Lauri Linna, in the exposition "PORK KANA CAR ROT-project and it's offshoot: Keyboard for plants", questions selective breeding, which manipulates the reproduction of domesticated plants and animals, by maintaining a carrot population in an allotment garden, affecting their reproduction as little as possible, and documenting the process from 2016 until 2021. Linna suggests the practice of "non-breeding", even "un-breeding", to breed away the domestication of our production species.
 
In her exposition "Evolutionary Gardens and Performative Habitats", Egle Oddo describes the development of the Ark of Seeds project and its transformation from a public sculpture functioning as a seedbank into the installation of evolutionary gardens as public artworks and safety zones for biodiversity, which she calls performative habitats. She describes this process, which took several years (2007–2017), and involved conversations with several curators.  
 
In the exposition "We Reap What We Sow, embodiment and urban allotment gardening. Part 1: autumn–late winter, October–January", Polly Hudson investigates how embodiment is illuminated by a relationship with the land, earth, and plants, specifically in the context of an urban allotment gardening practice. The work is part of an ongoing long-term project, "And so we Sow", which looks at the relationship between dance and gardening and reveals the ancient ritual of growing and nurturing plants as a somatic practice. 
 
Most of the peer review comments are published for each exposition, either anonymously or with the reviewer's name disclosed, in an abbreviated and edited form that nevertheless gives an idea of the important role they have played in helping the authors complete their expositions, and also hint at the vivid discussions surrounding artistic research as well as critical plant studies at the moment. They are available for registered users, only – as good a reason as any to register on the Research Catalogue, really. 
 
In order to expand the scope of the issue to also involve artists who do not present full research expositions but wanted to contribute with visual statements and brief project presentations, a selection of visual voices is added to the mix.
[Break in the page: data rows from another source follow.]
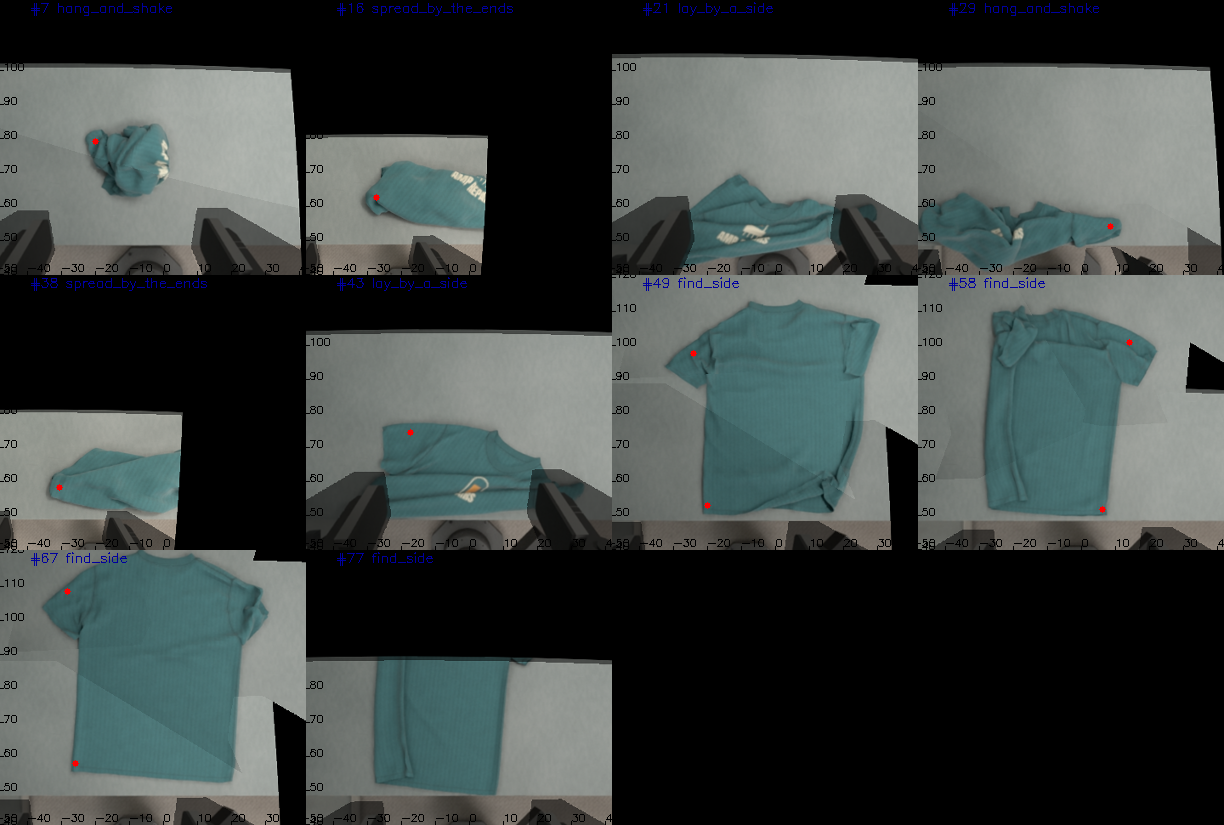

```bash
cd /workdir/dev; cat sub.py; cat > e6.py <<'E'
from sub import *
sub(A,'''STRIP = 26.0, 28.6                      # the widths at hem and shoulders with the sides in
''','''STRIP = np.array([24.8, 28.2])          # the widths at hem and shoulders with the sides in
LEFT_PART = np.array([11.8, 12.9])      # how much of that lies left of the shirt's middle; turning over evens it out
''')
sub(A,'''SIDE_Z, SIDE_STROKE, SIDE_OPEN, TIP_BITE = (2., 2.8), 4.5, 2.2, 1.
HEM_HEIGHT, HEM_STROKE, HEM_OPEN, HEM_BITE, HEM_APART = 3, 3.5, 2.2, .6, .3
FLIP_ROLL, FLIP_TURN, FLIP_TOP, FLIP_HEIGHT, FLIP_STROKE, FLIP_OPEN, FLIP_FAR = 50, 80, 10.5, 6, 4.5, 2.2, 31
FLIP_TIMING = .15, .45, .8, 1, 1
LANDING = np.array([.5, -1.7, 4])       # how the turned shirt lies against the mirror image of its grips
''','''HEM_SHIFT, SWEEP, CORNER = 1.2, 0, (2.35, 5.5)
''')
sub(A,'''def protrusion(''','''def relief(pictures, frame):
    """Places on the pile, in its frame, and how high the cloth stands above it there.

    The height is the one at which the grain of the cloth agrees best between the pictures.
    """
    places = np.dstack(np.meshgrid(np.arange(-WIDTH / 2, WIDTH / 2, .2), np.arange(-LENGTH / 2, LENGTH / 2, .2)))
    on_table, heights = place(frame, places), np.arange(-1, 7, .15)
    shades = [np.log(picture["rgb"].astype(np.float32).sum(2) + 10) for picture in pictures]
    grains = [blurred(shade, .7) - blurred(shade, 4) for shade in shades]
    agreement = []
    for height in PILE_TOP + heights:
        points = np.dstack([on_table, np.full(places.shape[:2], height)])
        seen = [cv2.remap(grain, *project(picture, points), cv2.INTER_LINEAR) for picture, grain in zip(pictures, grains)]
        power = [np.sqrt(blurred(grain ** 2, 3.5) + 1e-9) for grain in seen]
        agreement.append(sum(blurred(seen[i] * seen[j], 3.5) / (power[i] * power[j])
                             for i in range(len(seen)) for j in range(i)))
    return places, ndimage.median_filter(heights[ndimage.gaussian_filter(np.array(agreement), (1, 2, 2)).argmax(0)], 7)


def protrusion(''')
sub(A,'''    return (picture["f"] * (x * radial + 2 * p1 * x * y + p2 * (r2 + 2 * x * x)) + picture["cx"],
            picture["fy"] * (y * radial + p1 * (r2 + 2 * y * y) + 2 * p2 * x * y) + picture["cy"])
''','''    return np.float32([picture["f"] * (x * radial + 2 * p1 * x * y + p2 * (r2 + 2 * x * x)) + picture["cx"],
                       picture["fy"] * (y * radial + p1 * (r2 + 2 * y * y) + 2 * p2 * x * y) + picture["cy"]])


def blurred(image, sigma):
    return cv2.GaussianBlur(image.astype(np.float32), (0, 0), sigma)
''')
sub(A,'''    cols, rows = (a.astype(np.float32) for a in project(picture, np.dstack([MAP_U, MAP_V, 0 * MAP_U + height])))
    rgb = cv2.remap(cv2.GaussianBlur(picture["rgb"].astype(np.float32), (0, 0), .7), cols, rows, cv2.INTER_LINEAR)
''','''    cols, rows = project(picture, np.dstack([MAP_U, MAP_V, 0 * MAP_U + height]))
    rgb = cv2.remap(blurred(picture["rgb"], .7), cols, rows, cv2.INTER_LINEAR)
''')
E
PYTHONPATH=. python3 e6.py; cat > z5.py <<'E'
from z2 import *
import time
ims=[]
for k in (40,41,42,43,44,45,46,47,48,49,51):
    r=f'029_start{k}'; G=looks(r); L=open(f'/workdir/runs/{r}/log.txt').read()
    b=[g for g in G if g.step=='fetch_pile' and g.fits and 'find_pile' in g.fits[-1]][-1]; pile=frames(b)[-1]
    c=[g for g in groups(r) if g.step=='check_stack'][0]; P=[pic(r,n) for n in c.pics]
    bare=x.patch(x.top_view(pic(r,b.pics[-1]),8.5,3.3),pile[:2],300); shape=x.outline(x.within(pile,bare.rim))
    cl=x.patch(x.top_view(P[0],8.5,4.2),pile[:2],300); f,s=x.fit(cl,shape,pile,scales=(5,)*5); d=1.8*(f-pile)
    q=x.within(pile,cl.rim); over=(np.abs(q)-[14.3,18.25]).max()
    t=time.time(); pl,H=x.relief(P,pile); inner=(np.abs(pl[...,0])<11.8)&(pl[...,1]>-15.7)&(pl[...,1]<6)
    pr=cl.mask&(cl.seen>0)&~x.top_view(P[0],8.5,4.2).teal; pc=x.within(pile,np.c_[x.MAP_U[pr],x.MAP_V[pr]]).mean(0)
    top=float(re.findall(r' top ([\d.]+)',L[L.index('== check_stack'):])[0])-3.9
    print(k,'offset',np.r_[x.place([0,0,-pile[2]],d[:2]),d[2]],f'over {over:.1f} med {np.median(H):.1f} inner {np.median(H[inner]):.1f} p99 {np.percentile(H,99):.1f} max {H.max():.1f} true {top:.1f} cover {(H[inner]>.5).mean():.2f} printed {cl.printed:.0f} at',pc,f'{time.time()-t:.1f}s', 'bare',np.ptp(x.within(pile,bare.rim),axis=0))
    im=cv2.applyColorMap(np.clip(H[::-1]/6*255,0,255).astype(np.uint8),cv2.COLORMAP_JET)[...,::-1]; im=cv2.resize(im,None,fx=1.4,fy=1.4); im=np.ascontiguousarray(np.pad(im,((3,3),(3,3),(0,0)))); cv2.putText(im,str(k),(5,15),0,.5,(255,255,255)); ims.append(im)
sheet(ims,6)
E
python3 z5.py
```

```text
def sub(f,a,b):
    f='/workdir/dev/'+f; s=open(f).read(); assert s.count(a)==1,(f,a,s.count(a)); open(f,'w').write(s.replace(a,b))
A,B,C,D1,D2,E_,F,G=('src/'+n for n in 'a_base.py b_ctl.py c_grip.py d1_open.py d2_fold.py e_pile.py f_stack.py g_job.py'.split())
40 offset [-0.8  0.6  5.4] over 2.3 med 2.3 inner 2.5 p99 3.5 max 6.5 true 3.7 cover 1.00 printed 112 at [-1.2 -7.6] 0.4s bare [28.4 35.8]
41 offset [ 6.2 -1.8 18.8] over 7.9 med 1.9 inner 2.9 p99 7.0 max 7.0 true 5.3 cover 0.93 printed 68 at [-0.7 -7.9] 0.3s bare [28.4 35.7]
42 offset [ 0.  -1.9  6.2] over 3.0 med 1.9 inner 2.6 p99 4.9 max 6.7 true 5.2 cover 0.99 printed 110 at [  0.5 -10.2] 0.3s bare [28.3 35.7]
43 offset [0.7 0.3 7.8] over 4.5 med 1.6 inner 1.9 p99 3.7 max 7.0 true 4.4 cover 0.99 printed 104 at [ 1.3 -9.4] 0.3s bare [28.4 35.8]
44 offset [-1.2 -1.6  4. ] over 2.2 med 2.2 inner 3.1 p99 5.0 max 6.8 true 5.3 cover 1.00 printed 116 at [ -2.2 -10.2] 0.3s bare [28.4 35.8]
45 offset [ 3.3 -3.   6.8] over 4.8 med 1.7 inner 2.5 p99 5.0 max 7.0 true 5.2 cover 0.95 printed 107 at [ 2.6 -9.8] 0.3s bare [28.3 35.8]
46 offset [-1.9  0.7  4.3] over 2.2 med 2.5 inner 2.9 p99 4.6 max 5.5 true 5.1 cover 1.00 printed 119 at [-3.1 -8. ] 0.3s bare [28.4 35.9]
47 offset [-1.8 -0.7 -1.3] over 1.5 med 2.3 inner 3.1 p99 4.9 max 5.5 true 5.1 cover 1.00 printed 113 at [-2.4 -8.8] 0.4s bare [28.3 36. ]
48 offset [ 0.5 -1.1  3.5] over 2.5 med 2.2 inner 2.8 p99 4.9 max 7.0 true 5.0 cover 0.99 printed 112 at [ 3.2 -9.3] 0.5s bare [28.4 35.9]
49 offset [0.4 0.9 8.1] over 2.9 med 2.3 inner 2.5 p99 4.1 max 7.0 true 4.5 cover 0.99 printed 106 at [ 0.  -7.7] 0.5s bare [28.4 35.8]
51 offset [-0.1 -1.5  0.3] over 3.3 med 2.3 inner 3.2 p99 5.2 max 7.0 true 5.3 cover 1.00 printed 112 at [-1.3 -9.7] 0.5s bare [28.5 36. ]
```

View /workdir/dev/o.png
The expositions by Gustaf Broms, Sara Ekholm Eriksson, Patricia Tewes Richards, Eva Macali, Päivi Maunu, and Britta Olsson are not peer reviewed, but serve as proposals, commentaries, project presentations, or accounts of work in progress; in short, voices related to working with the vegetal.
 
We want to thank all the contributing artists and all the reviewers for their generosity and patience. And we invite all readers, viewers, and listeners to enjoy these examples of vegetal engagements, and to perhaps feel invited to explore their own modes of working with the vegetal.
 
 
Annette Arlander, Jerry Määttä, Malin Lobell
 
Picture: Malin Lobell: Playing Bumble-Bee. A performative act. Spring 2020.